A pandemia e a sociedade do trabalho
Os momentos de crise sempre evidenciam as questões latentes nas sociedades, elevando ao absurdo nossos problemas e suas complexidades.
Em uma pandemia, não surpreende que uma dessas questões seja exatamente o trabalho: central em relação ao convívio humano e às construções sociais, é sobre o trabalho (e, consequentemente, sobre o não trabalho) que pesam questões relevantes: quem trabalha para conter a crise? Como trabalha? E qual será a sorte da classe-que-vive-do-trabalho quando não pode trabalhar? Como equacionamos as demandas produtivas diante das restrições ao trabalho vivo?
O drama que vivemos faz pensar os limites da medida de saúde pública consistente no isolamento e na quarentena se, para grande parte dos trabalhadores, a possibilidade de preservar a saúde é um luxo não “concedido” pelos seus empregadores.
Em um mercado de trabalho forjado a partir de raízes escravocratas e que delas não se desprendeu, fazendo com que a tutela pública da regulação do trabalho alcance, com eficácia desigual e estratificada em termos de gênero e raça, diferentes grupos de trabalhadores, as notícias sobre empregadas domésticas não contaminadas servindo empregadores comprovadamente contaminados pode até nos aviltar, mas não surpreende.
A ausência de previsão legal para um fenômeno tão excepcional (e a recém editada Lei nº 13.979/2020 fala menos do que seria necessário sobre as relações de trabalho sob o coronavírus) permite que diversas interpretações e leituras do ordenamento jurídico sejam colocadas na mesa para administrar a situação, sendo muitas delas arbitrárias e pouco razoáveis.
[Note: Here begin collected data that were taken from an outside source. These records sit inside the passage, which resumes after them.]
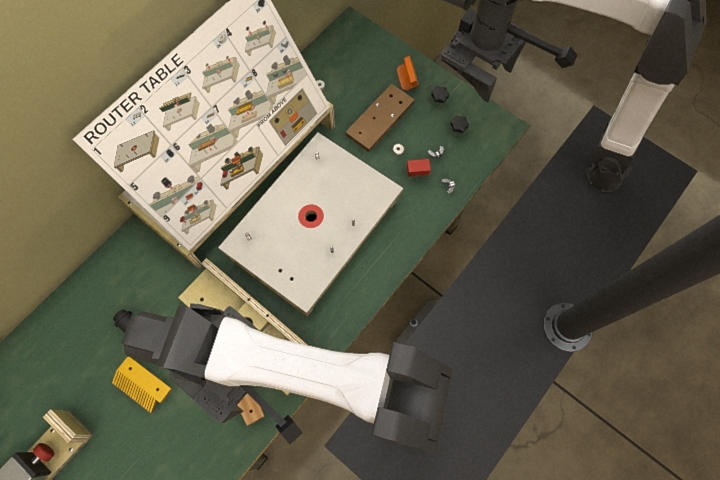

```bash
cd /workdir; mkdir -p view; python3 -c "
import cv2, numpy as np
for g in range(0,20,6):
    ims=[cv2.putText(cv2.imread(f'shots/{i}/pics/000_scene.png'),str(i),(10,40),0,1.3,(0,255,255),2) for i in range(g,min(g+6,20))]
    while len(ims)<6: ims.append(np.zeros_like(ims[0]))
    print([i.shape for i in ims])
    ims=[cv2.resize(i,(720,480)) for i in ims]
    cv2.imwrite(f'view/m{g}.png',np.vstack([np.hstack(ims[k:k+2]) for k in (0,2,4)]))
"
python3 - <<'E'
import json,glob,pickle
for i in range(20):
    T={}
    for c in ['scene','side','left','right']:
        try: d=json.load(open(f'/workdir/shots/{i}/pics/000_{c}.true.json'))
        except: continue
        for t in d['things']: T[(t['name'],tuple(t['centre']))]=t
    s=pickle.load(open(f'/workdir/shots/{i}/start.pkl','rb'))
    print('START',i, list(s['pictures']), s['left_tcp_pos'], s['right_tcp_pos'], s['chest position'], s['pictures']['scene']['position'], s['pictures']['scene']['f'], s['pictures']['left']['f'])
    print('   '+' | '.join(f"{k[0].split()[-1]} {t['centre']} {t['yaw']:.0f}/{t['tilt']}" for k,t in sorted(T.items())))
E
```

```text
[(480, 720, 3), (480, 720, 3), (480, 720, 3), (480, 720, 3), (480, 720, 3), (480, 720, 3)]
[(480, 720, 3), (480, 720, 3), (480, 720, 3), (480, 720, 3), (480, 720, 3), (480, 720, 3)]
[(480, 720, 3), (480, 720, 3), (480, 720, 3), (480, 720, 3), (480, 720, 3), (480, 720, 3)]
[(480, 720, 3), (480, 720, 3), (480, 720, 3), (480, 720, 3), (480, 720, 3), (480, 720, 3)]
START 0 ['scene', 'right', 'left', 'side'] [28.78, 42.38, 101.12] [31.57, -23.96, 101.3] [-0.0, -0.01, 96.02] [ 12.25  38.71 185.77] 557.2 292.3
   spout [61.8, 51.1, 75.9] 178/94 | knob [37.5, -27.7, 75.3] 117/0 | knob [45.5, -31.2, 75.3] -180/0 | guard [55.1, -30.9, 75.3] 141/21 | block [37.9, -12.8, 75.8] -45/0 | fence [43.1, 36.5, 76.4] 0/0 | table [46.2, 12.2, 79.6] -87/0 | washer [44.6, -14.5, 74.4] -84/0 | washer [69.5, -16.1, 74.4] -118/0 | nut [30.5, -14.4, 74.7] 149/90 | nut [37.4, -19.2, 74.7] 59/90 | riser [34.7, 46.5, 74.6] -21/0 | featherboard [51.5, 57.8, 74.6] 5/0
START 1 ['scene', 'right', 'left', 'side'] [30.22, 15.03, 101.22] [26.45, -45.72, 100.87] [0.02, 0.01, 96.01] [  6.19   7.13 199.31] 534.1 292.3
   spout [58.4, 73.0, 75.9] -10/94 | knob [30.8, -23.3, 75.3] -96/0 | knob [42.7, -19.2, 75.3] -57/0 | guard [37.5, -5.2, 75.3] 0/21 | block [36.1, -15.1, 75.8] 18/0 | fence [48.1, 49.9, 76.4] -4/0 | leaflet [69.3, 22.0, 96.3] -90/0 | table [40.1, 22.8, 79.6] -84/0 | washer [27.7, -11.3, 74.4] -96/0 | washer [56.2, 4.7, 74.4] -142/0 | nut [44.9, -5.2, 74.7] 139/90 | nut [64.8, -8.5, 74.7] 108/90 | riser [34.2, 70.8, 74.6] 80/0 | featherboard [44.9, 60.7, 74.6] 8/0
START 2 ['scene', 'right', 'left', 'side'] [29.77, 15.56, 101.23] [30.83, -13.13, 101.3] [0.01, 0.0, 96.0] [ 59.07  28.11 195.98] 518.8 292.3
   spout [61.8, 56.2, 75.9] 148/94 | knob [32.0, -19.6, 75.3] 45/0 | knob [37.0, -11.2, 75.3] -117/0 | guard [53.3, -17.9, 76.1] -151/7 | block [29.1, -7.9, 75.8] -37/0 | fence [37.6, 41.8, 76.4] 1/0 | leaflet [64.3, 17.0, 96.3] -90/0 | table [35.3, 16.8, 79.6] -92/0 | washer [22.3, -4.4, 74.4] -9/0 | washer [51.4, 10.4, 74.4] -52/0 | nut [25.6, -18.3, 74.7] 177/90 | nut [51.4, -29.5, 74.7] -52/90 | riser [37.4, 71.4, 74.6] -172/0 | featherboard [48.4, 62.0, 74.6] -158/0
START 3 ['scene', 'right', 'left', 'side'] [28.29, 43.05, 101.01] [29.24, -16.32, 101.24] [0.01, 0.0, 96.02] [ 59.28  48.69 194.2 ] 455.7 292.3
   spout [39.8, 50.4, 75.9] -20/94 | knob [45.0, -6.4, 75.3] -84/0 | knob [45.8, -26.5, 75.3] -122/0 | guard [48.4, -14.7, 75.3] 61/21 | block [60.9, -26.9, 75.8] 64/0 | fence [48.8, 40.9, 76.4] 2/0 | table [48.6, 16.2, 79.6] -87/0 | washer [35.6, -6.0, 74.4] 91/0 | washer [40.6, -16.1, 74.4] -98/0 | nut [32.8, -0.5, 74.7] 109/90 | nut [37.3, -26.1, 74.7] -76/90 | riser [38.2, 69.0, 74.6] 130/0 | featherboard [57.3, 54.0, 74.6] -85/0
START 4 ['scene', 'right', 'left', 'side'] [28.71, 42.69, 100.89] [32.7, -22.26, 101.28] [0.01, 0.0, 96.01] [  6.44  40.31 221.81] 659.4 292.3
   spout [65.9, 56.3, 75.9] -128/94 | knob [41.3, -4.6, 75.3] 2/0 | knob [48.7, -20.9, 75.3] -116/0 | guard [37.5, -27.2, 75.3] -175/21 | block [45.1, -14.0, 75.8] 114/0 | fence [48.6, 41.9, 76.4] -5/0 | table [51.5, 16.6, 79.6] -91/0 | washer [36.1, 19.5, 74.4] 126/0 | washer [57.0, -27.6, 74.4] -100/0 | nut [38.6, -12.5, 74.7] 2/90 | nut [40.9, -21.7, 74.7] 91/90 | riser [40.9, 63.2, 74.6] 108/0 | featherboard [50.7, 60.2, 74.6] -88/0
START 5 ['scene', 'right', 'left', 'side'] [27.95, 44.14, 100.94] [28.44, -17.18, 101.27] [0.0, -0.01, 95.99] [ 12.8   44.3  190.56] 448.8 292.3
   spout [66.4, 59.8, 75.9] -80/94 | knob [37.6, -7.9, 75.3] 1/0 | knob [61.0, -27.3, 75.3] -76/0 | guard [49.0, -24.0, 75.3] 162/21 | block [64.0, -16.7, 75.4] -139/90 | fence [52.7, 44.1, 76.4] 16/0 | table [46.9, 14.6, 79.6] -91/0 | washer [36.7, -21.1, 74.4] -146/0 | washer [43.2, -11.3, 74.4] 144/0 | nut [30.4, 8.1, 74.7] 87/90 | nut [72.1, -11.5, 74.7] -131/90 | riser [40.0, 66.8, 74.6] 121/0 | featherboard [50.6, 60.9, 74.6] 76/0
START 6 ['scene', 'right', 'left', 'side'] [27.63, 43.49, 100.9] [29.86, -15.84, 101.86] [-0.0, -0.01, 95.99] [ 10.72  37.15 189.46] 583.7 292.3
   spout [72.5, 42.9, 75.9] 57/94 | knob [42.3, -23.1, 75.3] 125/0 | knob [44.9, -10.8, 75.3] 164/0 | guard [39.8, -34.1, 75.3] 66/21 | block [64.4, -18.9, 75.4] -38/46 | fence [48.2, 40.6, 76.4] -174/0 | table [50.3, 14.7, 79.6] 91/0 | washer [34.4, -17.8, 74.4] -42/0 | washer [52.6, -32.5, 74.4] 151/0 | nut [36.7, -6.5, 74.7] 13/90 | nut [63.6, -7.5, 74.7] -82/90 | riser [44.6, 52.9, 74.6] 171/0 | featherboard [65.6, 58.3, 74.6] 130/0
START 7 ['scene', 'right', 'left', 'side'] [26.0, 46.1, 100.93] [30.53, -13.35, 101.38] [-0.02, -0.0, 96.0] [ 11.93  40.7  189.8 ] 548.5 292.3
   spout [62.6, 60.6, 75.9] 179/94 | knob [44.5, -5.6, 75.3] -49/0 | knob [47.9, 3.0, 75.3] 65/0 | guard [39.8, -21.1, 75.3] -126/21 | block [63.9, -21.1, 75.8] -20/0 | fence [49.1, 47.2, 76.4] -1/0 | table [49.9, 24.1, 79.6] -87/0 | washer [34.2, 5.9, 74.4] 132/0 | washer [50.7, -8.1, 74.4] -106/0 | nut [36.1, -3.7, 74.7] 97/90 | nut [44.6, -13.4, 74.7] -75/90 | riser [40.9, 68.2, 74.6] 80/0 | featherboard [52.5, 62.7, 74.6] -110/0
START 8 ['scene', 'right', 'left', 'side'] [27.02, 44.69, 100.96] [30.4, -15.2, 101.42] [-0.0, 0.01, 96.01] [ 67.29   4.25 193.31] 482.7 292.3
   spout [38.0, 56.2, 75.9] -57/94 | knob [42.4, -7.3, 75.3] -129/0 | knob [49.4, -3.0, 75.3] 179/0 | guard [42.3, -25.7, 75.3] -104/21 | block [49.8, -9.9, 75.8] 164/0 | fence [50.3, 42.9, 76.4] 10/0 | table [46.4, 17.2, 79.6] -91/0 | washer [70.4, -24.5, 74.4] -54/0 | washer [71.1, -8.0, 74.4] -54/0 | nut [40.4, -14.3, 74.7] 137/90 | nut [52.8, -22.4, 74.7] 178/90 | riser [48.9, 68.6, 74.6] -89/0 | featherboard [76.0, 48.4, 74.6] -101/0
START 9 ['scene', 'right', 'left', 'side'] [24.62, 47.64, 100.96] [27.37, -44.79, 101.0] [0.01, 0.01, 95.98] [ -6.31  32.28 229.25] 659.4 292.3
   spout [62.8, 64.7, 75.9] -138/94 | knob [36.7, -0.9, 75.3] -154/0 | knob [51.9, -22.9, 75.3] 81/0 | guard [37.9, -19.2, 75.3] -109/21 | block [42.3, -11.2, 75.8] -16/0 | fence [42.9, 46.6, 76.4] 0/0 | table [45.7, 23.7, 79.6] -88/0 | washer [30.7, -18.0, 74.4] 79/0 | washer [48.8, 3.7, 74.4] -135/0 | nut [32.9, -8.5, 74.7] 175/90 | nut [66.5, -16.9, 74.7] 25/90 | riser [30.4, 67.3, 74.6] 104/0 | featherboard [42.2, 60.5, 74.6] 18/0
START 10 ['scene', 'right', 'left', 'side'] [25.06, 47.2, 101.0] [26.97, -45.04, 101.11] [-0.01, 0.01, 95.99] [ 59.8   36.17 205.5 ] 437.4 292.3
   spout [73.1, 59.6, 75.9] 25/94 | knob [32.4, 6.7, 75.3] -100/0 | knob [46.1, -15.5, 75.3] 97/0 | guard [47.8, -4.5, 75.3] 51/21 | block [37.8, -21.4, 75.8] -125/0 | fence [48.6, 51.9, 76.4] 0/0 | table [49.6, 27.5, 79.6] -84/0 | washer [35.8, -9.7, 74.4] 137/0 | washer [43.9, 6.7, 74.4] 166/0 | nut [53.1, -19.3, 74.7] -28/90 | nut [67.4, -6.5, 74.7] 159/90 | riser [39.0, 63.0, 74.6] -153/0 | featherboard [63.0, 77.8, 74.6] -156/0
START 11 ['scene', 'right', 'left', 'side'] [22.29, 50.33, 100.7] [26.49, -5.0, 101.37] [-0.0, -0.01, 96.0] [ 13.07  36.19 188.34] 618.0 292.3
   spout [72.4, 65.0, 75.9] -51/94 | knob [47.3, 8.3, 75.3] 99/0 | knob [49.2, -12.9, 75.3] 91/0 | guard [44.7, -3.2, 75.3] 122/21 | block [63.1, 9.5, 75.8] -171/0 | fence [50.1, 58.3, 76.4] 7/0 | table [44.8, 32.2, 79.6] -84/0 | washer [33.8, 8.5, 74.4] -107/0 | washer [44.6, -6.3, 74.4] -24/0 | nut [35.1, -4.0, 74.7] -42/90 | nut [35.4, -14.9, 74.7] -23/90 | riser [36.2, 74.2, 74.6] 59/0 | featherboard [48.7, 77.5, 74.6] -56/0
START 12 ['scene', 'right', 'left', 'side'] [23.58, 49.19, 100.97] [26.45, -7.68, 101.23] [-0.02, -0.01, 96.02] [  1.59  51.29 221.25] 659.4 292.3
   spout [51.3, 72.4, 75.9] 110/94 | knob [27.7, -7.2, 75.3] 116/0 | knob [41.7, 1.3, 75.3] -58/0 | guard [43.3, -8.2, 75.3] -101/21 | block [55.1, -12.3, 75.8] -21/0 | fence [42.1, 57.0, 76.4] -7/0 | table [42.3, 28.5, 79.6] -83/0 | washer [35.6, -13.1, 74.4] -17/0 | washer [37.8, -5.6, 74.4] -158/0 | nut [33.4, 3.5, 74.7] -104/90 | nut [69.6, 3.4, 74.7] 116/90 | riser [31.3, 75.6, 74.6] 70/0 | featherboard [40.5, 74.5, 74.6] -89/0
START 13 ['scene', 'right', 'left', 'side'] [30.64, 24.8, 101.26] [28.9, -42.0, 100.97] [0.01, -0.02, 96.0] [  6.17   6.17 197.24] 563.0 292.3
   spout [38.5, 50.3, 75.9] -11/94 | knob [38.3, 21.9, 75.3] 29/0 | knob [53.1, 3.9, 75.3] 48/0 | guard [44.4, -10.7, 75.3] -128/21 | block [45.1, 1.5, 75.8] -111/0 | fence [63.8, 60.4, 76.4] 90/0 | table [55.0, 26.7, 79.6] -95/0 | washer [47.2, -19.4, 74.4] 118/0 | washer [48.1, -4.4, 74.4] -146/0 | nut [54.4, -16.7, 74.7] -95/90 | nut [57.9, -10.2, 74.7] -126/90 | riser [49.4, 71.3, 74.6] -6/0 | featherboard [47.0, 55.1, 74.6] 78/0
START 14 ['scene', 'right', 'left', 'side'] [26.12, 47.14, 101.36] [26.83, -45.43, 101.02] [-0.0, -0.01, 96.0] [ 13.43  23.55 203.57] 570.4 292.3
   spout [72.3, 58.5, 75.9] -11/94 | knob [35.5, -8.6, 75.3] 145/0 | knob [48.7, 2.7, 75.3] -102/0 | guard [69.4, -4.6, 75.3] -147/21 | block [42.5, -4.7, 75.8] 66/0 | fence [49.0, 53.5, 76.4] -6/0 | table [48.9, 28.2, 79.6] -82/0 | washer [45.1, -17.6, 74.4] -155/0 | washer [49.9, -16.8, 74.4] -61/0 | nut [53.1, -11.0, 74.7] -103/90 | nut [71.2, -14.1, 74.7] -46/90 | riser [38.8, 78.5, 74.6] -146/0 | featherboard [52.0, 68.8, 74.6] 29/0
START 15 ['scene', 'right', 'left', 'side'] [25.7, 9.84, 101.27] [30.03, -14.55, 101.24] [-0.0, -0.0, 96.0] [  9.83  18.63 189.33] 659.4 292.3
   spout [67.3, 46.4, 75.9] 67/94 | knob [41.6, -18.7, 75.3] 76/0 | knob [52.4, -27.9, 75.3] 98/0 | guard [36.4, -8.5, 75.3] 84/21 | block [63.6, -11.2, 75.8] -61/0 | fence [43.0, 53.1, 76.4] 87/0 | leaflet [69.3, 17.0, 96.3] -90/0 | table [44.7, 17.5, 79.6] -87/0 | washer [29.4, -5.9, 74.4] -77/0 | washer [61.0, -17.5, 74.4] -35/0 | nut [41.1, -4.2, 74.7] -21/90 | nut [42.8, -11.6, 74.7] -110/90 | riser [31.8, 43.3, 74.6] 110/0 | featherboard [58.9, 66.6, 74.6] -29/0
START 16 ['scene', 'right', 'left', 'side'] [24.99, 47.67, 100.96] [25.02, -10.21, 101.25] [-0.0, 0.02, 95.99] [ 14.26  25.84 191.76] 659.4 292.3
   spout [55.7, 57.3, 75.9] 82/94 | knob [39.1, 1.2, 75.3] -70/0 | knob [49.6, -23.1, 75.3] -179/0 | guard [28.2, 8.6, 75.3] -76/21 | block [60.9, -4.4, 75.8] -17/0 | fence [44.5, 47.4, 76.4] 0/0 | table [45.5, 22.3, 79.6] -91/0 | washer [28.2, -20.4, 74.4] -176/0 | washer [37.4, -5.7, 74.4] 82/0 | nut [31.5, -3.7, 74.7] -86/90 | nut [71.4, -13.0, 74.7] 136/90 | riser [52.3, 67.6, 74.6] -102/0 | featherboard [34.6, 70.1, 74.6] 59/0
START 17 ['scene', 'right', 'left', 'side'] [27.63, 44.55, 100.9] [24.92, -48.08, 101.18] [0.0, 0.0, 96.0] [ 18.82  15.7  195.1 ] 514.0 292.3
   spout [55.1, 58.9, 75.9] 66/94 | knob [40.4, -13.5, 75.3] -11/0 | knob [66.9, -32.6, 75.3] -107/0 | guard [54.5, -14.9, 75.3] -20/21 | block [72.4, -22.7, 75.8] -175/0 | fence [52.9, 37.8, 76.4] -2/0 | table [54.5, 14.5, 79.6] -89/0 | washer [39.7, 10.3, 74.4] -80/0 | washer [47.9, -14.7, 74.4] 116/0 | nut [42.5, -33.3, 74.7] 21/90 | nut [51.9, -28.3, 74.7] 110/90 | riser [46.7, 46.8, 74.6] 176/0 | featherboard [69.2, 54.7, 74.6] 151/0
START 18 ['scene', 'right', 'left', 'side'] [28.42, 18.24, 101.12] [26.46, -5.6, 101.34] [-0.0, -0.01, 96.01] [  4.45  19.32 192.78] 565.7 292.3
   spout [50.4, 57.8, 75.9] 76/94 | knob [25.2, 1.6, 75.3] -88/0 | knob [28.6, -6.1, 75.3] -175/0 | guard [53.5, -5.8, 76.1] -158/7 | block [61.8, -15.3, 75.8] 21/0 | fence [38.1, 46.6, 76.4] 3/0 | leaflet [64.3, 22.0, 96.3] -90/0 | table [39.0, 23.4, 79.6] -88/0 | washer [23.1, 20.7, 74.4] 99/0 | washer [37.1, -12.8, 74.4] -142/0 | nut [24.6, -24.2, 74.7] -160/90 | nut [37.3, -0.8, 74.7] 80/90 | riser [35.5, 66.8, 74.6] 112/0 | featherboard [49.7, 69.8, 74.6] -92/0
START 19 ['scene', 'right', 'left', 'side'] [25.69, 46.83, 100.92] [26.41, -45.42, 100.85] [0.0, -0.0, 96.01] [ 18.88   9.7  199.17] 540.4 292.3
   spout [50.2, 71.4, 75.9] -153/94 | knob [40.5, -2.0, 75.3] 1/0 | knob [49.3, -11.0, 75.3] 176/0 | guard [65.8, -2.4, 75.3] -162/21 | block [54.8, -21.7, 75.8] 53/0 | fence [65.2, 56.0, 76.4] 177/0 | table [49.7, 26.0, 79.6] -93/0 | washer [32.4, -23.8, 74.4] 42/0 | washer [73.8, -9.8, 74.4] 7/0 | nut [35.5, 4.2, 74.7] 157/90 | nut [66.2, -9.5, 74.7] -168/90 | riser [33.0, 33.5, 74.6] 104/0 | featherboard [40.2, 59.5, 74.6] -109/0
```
De quem é a responsabilidade pelo não trabalho em face da suspeita de contaminação do próprio trabalhador ou de outro trabalhador no ambiente de trabalho? De quem é a responsabilidade e o ônus da ausência de prestação de serviços se o trabalhador efetivamente testa positivo para o coronavírus? Quem arca com a perda financeira do não trabalho quando esse decorre não da contaminação do trabalhador ou de alguém no seu ambiente de trabalho, mas de um familiar idoso ou criança que não pode ser deixado sozinho na quarentena?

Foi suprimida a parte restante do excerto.